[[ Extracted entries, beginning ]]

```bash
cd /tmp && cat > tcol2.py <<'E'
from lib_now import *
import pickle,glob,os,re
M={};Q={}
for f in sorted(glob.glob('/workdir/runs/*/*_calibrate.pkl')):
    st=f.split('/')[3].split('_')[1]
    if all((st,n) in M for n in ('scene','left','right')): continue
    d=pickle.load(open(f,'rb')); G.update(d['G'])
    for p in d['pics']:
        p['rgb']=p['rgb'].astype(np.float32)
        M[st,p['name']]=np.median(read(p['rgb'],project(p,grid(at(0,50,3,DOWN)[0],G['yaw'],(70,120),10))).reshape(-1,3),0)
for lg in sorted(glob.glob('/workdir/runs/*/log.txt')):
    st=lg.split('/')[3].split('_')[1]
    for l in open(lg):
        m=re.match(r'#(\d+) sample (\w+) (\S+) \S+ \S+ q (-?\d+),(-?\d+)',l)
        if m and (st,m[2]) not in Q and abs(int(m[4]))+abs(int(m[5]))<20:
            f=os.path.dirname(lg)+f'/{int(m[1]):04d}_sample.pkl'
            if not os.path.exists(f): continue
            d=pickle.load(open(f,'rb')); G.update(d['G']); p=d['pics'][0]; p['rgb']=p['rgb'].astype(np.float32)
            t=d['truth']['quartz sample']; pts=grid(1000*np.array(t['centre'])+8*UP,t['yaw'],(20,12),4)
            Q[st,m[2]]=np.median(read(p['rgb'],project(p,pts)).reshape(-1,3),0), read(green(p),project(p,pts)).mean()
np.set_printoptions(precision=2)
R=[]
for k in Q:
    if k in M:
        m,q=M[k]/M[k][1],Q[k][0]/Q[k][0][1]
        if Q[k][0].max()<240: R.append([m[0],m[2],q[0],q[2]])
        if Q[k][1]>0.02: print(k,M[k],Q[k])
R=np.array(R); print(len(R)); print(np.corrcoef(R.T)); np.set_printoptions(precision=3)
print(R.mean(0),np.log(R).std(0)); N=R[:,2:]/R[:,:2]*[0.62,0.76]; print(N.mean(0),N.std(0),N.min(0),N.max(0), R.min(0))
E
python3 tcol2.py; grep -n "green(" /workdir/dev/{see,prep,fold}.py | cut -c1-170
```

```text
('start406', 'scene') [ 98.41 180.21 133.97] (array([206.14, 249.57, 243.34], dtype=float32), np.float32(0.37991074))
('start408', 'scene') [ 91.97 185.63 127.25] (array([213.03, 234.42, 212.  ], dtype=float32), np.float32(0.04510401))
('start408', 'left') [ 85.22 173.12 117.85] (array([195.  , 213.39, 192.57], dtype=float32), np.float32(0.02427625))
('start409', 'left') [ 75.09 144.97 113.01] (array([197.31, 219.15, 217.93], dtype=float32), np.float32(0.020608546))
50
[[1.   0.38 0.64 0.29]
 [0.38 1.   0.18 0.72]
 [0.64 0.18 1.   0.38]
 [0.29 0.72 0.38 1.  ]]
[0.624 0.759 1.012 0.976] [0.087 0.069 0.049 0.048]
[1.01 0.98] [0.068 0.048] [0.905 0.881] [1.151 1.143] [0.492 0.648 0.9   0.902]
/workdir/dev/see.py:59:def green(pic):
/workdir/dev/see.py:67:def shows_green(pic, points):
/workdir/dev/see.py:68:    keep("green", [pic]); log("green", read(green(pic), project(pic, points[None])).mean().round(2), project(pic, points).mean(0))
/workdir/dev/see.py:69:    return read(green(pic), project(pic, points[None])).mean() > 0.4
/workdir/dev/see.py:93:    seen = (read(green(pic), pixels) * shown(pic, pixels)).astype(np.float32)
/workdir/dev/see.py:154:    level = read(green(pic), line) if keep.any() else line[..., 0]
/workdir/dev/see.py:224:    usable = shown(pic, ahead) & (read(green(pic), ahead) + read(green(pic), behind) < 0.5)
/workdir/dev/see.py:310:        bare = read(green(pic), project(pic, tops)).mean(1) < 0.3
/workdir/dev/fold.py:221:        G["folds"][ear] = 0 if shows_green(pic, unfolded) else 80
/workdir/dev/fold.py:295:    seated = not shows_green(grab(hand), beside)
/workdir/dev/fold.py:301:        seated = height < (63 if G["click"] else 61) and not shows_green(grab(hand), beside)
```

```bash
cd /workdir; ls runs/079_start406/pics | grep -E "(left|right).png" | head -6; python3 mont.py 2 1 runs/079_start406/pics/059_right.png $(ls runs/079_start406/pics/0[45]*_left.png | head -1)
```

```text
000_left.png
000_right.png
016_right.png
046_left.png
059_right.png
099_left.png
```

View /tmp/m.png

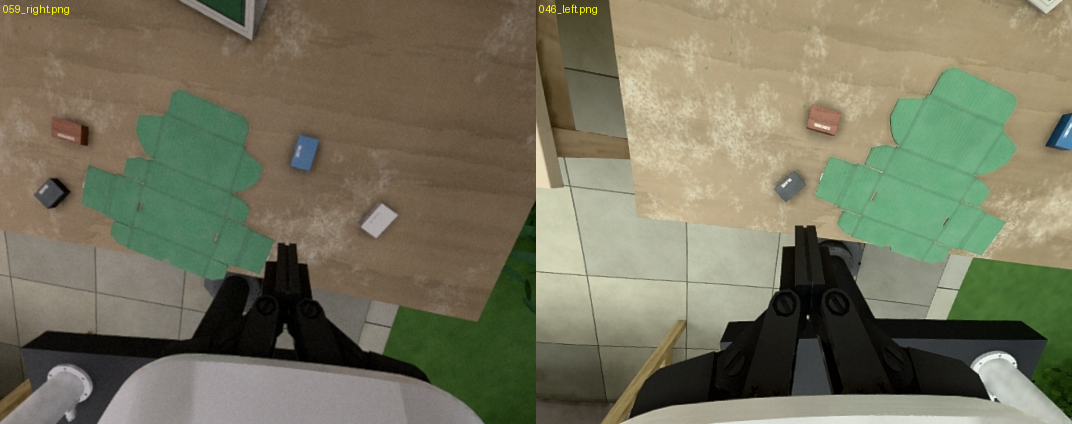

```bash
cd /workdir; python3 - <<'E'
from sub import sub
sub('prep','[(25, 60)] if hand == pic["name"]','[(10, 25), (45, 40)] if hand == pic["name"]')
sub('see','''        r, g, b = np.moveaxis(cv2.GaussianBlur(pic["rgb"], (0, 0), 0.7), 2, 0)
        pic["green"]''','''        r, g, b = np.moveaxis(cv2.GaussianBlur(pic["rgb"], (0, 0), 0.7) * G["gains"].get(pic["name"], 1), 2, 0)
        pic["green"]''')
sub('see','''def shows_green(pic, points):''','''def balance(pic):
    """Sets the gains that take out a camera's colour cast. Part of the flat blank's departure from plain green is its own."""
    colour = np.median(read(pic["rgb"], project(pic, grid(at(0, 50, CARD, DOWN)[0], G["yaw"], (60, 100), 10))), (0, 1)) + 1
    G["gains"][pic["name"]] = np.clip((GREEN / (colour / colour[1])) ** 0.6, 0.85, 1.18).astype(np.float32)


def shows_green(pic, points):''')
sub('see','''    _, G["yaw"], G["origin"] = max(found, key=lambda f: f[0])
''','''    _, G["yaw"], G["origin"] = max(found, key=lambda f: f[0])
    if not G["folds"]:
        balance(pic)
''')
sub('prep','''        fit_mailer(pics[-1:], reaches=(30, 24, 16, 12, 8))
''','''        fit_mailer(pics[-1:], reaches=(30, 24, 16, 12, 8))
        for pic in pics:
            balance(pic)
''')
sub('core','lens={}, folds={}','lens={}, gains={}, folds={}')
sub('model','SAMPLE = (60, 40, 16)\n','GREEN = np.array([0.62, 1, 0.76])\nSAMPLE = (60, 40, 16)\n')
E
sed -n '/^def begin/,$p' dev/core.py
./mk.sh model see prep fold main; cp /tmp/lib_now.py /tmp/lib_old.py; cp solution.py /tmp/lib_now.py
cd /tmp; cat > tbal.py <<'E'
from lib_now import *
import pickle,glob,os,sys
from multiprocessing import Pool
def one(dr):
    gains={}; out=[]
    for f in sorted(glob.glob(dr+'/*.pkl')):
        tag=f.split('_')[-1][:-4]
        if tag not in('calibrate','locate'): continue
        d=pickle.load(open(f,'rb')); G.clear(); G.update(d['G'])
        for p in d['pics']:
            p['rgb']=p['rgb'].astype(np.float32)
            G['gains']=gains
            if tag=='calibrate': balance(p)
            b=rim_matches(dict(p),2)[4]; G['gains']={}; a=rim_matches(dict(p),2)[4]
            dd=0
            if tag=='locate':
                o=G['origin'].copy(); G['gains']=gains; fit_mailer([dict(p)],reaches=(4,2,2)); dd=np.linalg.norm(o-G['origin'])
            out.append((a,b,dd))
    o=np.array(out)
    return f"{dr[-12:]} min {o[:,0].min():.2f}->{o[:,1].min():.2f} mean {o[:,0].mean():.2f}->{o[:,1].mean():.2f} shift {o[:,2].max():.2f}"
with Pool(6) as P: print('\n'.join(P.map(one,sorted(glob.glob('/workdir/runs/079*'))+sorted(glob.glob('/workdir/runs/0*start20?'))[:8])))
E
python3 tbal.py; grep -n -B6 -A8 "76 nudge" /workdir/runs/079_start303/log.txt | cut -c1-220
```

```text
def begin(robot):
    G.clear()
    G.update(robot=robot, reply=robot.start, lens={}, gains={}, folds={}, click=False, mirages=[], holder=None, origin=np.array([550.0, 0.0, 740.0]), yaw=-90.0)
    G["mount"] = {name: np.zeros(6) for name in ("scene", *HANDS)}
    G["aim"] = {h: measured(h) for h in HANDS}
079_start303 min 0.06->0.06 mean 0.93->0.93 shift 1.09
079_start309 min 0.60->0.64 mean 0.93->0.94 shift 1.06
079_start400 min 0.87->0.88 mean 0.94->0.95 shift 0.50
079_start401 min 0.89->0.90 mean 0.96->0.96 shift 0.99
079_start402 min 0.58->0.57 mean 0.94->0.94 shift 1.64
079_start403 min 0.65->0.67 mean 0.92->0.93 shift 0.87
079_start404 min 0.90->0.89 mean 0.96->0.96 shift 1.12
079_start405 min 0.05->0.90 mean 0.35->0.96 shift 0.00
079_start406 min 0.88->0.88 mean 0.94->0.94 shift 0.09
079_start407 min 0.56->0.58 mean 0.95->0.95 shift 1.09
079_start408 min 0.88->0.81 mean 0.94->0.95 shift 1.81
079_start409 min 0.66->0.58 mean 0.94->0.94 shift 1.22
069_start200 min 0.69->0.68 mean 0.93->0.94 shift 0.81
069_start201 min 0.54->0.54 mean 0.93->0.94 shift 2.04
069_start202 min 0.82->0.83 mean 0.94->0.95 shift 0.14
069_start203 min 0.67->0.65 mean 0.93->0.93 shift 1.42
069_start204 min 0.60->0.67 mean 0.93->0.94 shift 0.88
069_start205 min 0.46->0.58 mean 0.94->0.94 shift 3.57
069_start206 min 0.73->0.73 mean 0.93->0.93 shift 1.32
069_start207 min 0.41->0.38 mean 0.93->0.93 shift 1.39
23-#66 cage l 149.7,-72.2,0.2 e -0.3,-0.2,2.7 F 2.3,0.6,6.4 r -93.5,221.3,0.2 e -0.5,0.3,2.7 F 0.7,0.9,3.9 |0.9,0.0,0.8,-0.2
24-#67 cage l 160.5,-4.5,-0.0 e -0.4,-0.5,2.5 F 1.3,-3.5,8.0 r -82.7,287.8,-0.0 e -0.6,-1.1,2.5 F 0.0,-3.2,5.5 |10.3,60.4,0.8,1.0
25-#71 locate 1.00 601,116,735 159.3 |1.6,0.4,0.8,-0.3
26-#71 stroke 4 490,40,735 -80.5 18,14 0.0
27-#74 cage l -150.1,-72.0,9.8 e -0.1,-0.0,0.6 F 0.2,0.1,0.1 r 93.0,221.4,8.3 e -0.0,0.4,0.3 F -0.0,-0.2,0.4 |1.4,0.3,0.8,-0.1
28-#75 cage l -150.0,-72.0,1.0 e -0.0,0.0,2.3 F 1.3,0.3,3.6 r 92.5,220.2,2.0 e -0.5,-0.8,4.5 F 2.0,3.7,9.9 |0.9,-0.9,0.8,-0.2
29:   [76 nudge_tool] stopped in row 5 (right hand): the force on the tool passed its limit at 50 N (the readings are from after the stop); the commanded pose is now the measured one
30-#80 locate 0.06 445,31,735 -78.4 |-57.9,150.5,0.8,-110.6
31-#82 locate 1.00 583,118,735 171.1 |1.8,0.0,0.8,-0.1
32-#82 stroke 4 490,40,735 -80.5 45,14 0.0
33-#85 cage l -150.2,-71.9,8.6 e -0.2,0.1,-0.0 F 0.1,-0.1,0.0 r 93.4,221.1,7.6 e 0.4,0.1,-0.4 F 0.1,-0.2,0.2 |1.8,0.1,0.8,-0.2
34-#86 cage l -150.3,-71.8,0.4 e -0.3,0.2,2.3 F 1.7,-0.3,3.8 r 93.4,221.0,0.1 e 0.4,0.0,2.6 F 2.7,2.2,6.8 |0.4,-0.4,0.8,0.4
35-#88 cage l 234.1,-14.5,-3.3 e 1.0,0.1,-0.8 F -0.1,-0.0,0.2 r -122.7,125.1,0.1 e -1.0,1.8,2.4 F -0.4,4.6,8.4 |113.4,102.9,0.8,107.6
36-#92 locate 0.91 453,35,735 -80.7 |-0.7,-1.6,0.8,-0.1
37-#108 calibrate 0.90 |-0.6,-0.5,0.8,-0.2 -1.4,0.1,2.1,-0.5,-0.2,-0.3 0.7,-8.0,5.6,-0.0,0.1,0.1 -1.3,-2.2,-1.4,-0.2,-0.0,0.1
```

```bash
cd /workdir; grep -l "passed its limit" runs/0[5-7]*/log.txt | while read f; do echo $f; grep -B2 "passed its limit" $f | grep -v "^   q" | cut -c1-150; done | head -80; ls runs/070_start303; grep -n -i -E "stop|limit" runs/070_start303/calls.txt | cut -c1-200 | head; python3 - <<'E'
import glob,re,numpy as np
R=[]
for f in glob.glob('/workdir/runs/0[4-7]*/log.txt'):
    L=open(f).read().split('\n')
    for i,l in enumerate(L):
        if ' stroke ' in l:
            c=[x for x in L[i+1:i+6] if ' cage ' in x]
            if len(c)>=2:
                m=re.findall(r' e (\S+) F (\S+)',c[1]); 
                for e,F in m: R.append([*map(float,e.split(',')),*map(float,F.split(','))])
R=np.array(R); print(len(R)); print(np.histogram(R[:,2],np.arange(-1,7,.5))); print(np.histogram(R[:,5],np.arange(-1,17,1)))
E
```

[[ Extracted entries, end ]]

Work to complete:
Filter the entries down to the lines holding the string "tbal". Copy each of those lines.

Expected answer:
cd /tmp; cat > tbal.py <<'E'
python3 tbal.py; grep -n -B6 -A8 "76 nudge" /workdir/runs/079_start303/log.txt | cut -c1-220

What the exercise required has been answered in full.